Father seems not to have obtained a good education on the nature of the priesthood, or the nature of liturgical prayer. Perhaps, as I try to imagine the best scenario, he’s merely trying to impress the aging-hippy pastor with how forward-thinking he is.  Therefore he is putting on display his grasp of the aging pastor’s formation: the summer of love, disco, bell bottoms, liturgical tambourines, etc.

Here’s an idea.   Since Father seems to think that people are “celebrating liturgy” together in the same manner that he is (thus, calling them around the altar), perhaps he ought to share both his Mass stipends and his paycheck with them too.  Fair’s fair, right? Aren’t we all about peace and justice? Schleiermacher’s ghost would approve, but I’ll bet Father won’t go that far.

To your dilemma.  Don’t go up.

Back in 1997 several offices of the Roman Curia cooperated in an authoritative document called Ecclesia de mystery, called in English “Instruction On Certain Questions Regarding The Collaboration Of The Non-Ordained Faithful In The Sacred Ministry Of Priest. This instruction clarified the distinct roles of laypeople and of priests. In that document, we find:

In liturgical celebrations each one, minister or layperson, who has an office to perform, should do all of, but only, those parts which pertain to that office by the nature of the rite and the principles of liturgy.” (SC art. 29). During the liturgy of the eucharist, only the presiding celebrant remains at the altar. The assembly of the faithful take their place in the Church outside the “presbyterium,” which is reserved for the celebrant or concelebrants and altar ministers. [Notitiae 17 (1981) 61]
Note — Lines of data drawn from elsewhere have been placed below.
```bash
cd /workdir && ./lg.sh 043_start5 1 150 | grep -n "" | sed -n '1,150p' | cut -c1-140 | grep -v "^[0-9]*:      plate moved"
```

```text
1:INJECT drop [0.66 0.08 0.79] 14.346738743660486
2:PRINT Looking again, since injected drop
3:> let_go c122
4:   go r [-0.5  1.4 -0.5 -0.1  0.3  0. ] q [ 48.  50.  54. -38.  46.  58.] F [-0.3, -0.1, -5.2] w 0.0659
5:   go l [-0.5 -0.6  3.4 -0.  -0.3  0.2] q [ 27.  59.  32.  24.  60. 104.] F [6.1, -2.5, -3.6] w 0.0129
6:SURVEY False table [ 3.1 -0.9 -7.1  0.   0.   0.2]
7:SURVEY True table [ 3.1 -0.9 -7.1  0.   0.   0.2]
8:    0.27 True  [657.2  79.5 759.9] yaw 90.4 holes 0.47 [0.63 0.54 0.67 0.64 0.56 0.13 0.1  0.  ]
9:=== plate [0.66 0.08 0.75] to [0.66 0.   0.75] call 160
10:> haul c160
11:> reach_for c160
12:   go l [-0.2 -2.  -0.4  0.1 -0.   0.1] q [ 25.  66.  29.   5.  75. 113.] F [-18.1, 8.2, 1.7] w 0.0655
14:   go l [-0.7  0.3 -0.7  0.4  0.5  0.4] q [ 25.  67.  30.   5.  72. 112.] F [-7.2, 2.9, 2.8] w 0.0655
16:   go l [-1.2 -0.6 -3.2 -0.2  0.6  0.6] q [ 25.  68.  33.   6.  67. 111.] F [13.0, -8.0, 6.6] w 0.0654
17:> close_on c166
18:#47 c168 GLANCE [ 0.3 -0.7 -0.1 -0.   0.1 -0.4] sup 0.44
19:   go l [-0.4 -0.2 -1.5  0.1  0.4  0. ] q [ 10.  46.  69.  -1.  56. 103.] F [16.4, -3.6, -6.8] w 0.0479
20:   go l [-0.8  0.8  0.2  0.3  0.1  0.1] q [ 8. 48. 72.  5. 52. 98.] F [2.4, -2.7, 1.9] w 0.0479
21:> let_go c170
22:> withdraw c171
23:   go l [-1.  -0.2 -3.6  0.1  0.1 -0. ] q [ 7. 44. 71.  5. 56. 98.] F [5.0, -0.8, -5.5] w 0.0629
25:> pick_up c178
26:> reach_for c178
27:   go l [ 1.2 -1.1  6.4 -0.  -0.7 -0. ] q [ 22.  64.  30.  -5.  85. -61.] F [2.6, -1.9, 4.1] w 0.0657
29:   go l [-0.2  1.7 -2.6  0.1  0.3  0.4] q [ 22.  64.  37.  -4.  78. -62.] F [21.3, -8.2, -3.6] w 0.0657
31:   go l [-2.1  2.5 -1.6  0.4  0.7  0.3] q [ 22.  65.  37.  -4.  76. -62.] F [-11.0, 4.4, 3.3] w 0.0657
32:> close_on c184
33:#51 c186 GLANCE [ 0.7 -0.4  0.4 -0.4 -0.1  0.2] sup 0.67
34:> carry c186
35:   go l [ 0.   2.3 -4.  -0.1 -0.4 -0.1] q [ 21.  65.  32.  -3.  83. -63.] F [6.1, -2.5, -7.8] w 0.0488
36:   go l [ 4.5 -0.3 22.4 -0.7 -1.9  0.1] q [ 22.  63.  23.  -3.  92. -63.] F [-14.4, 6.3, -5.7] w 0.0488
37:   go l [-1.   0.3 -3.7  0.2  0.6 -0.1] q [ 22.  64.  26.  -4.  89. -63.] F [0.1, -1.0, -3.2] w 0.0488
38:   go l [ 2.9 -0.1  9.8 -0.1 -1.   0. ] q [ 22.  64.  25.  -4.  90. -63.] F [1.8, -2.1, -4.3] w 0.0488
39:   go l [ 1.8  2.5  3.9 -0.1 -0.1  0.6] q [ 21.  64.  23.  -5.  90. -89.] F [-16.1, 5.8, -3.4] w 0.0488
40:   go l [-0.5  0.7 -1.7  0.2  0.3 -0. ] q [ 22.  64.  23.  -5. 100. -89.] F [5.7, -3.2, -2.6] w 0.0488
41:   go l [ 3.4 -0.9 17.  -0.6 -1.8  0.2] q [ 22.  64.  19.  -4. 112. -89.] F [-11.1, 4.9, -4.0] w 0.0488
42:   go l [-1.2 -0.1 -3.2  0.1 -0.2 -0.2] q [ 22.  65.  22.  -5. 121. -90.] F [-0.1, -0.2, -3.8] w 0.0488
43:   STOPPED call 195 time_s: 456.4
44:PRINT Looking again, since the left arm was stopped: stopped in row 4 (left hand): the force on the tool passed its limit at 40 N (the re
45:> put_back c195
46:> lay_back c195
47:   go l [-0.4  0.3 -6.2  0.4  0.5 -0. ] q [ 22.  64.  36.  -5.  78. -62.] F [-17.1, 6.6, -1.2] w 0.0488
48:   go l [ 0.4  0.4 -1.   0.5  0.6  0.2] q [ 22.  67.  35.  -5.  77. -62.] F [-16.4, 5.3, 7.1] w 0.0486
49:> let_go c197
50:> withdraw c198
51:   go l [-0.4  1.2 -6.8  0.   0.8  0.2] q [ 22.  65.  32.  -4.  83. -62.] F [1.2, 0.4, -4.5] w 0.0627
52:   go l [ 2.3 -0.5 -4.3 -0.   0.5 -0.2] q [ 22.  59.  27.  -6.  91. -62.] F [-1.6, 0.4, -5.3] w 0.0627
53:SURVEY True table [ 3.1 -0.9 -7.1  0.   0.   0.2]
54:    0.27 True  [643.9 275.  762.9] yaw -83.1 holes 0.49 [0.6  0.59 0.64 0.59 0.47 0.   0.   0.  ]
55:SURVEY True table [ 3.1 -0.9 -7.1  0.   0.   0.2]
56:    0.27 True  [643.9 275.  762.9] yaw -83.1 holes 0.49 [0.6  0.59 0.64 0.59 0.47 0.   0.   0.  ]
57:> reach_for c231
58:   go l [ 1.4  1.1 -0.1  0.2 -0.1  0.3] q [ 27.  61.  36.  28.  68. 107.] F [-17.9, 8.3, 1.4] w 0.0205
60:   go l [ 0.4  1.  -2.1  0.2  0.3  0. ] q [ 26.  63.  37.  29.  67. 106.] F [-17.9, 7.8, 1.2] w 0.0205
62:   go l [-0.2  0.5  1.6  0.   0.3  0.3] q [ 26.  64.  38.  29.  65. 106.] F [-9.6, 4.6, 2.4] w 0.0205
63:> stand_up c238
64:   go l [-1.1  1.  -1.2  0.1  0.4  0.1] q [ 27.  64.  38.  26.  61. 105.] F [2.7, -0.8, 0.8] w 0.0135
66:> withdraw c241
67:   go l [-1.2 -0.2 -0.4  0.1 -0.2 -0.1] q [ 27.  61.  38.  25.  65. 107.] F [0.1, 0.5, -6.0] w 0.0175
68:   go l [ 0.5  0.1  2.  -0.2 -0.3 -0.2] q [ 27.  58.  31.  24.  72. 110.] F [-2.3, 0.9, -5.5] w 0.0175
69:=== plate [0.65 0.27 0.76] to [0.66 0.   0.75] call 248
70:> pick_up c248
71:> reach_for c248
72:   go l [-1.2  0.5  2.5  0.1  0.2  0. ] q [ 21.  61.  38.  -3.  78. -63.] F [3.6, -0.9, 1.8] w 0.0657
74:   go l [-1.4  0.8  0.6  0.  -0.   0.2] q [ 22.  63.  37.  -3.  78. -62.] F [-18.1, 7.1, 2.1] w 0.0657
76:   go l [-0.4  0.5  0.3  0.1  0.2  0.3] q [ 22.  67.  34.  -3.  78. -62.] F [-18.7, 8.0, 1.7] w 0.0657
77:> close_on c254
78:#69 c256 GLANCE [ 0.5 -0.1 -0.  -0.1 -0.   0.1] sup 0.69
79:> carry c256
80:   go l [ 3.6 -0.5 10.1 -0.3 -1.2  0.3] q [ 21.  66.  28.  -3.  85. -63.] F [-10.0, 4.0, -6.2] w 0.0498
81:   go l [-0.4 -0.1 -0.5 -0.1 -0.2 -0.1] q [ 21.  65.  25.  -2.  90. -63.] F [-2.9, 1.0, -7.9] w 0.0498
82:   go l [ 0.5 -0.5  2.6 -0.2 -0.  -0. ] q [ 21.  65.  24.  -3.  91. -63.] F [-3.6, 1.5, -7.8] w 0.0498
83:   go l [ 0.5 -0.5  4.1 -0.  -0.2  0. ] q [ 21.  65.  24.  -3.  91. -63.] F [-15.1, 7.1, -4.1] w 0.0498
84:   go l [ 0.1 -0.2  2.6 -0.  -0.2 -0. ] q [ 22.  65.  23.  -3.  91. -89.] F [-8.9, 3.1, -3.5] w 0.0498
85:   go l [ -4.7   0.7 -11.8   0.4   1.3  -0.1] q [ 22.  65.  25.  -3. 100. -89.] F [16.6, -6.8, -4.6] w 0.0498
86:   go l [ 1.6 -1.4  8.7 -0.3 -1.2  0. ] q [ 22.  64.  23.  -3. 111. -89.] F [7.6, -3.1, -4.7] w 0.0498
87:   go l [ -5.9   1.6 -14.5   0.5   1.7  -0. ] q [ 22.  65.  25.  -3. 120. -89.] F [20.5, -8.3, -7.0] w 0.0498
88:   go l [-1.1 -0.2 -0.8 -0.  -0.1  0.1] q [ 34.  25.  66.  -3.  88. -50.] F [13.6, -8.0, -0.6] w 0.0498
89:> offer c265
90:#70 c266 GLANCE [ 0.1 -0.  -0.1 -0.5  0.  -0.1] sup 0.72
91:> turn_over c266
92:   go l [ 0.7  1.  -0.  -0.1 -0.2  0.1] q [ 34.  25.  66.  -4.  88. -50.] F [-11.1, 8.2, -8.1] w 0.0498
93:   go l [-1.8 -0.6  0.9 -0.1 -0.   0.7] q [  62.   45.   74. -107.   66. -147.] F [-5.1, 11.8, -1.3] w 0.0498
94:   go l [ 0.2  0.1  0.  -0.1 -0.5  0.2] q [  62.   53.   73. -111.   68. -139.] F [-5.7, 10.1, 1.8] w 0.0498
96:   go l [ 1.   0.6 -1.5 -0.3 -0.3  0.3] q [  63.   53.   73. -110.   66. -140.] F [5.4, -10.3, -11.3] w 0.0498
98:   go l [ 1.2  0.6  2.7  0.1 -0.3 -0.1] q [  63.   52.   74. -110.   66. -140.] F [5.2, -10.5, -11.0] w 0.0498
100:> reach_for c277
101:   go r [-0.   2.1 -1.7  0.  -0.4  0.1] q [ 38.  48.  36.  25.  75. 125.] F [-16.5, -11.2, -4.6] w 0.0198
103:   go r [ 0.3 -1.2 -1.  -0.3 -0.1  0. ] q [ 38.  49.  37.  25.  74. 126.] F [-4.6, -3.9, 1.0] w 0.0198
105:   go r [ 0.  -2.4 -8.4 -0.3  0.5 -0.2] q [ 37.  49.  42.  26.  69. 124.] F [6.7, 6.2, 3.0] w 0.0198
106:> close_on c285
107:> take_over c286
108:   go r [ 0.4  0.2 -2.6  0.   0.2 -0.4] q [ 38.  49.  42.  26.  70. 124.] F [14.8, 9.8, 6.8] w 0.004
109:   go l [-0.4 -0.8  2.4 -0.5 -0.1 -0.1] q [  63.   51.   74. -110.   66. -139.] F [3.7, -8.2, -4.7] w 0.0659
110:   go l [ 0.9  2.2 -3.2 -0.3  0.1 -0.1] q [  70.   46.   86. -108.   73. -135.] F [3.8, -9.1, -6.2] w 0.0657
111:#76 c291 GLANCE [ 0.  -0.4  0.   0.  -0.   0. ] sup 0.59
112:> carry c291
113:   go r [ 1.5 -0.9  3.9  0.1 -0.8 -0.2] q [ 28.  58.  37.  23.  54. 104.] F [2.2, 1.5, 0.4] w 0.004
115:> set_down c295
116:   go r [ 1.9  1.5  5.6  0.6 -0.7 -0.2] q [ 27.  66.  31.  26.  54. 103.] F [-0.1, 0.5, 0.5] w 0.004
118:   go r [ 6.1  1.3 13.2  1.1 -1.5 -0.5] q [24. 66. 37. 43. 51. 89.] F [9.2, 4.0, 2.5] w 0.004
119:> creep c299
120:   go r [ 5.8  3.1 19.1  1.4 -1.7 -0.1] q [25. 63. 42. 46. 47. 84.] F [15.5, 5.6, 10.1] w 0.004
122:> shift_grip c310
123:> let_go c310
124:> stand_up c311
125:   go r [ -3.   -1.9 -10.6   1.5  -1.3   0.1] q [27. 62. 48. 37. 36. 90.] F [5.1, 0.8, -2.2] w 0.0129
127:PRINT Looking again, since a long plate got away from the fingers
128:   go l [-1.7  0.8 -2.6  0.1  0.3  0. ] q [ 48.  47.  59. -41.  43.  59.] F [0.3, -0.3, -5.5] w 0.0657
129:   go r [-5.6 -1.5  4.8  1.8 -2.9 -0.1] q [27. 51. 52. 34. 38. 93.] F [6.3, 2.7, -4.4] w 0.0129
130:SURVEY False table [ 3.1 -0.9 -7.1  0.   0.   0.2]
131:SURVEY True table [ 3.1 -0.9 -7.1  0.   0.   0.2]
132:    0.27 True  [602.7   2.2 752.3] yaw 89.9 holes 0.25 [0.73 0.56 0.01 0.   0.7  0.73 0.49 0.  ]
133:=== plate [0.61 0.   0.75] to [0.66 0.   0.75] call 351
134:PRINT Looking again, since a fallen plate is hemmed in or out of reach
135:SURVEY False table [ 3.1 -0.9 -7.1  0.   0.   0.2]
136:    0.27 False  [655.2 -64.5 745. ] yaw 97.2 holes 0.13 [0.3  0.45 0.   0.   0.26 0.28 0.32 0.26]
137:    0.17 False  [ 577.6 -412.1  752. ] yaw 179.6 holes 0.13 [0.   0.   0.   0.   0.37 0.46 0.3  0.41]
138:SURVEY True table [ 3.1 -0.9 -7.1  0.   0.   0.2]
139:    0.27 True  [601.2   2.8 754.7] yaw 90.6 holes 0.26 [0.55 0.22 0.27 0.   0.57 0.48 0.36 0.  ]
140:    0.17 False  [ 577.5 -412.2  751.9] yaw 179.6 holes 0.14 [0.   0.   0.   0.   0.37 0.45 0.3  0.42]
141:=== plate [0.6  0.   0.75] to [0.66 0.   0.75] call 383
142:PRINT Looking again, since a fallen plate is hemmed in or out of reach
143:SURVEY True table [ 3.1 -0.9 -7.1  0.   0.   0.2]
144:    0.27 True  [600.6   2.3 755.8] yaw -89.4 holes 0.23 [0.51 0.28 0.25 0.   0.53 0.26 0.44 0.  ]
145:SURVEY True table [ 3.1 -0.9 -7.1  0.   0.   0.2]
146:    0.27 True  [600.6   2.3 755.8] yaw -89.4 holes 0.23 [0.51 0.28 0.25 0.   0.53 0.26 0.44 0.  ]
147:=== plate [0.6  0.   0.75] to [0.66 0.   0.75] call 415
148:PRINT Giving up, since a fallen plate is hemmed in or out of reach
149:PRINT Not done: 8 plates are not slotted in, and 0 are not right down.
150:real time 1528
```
Bottom line: the lay faithful (except those in liturgical serving roles) are not permitted to be inside the sanctuary, that is, “around the Altar” during the Holy Mass.

What to do?  Other than rolling your eyes and then looking for a different parish for daily Mass, there aren’t many action options.

Depending on the diocese, a letter to the local bishop would probably result in one of three things.

1) A “strongly worded letter” from the bishop to the priest telling him to cut it out;

2) A “strongly worded letter” from the bishop to you telling you to stop calumniating a wonderful priest who empowers the laity;

3) The ceremonial placing of your letter either in the special round file (often used in chanceries for such correspondence) or else in Father’s file, where it will sit until the quinquennial culling.   NB: Letters of complaint about Father’s use of Latin or maniples seem to have longer shelf-life for some reason.

Good luck.  Pray that Father finds a better priestly mentor and then grows up.

About Fr. John Zuhlsdorf

Fr. Z is the guy who runs this blog. o{]:¬)
This entry was posted in "How To..." - Practical Notes, ASK FATHER Question Box, Liturgy Science Theatre 3000, Our Catholic Identity, Priests and Priesthood. Bookmark the permalink.


  1. Joseph-Mary says:

    Upon my reconversion back in the mid-90s, the priests would invite us to stand around the altar as well. I did a few times but it did not seem right. I recall speaking with some of my new holy friends and they were worried about disobedience if they did not stand around the altar. We had to figure all that out. So I soon began to not accept the invitation. Also we started to not accept the invitation from the bishop to stand during the consecration. All that nonsense slowly began to go away but for a time half the parish was kneeling and half standing at the consecration ( being a ‘resurrection’ people who did not need penance, you know). I know longer live in that town or diocese.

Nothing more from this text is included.